Cultural generalisability questions. Most RWA research has been conducted in Western democracies, particularly North America. Whether the same construct operates identically in other cultural contexts—where relationships to authority may be structured differently—remains an open question. The scale has been translated and validated in many countries, but cross-cultural equivalence is difficult to establish definitively.
Causation vs. correlation ambiguity. While high RWA scores predict authoritarian behaviour, the causal direction remains unclear. Do authoritarian personalities cause support for authoritarian leaders, or does exposure to authoritarian movements increase RWA scores? The relationship is likely bidirectional, and Altemeyer's cross-sectional research designs cannot fully disentangle these effects.
Historical Context
Understanding Altemeyer's contribution requires situating it within the broader history of authoritarianism research. The foundational work in this field was Theodor Adorno and colleagues' 1950 study "The Authoritarian Personality," which attempted to understand the psychological roots of fascism in the aftermath of World War II. That work proposed a psychodynamic theory linking authoritarian tendencies to harsh parenting and repressed hostility, but it was criticised for methodological weaknesses—particularly the "acquiescence bias" in its measurement scales, where agreement with any statement scored as more authoritarian.
Altemeyer spent the 1970s and 1980s developing measurement tools that addressed these criticisms. His RWA scale balanced positively and negatively worded items, demonstrated strong reliability and validity across dozens of studies, and focused on observable attitudes rather than inferred unconscious dynamics. This empirical rigour established authoritarianism research as a legitimate scientific field rather than a politically motivated critique of conservatism.
The publication of "The Authoritarians" in 2006 came at an interesting historical moment—after the authoritarian responses to 9/11 but before the populist surge of the 2010s. Altemeyer made the book freely available online, believing that understanding authoritarianism was too important to be locked behind paywalls. When authoritarian movements gained power globally in the late 2010s, the book experienced a second life, downloaded millions of times by people seeking to understand what was happening to their countries. Its analysis of loyalty spirals, compartmentalised thinking, and the deadly cocktail of dominating leaders and submissive followers proved unexpectedly prescient.
Further Reading
Adorno, T.W., Frenkel-Brunswik, E., Levinson, D.J., & Sanford, R.N. (1950). The Authoritarian Personality. Harper & Brothers. The foundational work that Altemeyer built upon and improved.

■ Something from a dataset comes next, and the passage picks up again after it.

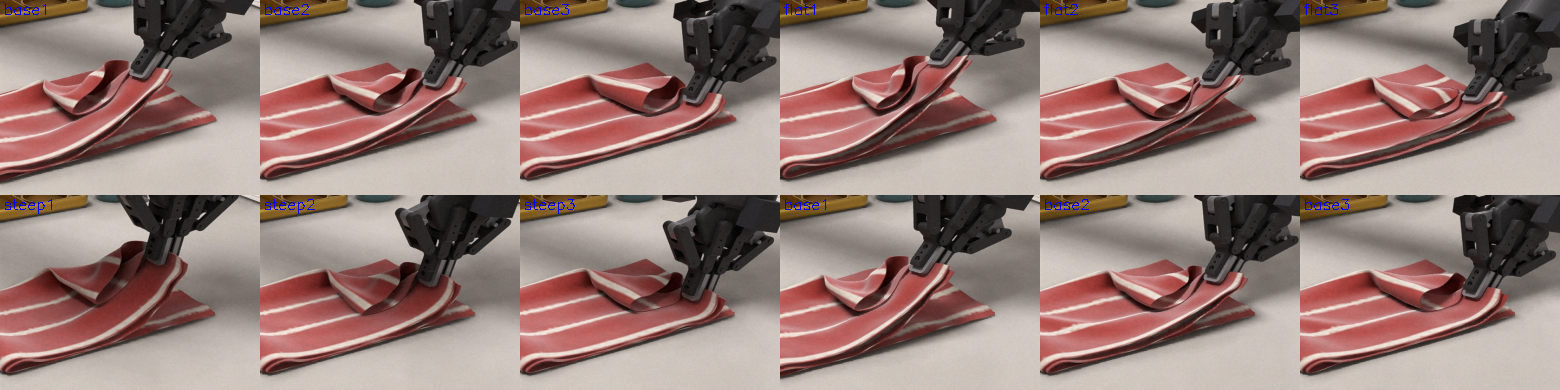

Duckitt, J., & Sibley, C.G. (2017). The dual process motivational model of ideology and prejudice. In C.G. Sibley & F.K. Barlow (Eds.), The Cambridge Handbook of the Psychology of Prejudice. The contemporary integration of RWA and SDO research.
Stanley, J. (2018). How Fascism Works: The Politics of Us and Them. Random House. Contemporary application of authoritarian psychology to modern political movements.
Stenner, K. (2005). The Authoritarian Dynamic. Cambridge University Press. An alternative theoretical framework emphasising threat activation of authoritarian predispositions.
Haidt, J. (2012). The Righteous Mind: Why Good People Are Divided by Politics and Religion. Vintage Books. Broader moral psychology context for understanding political division.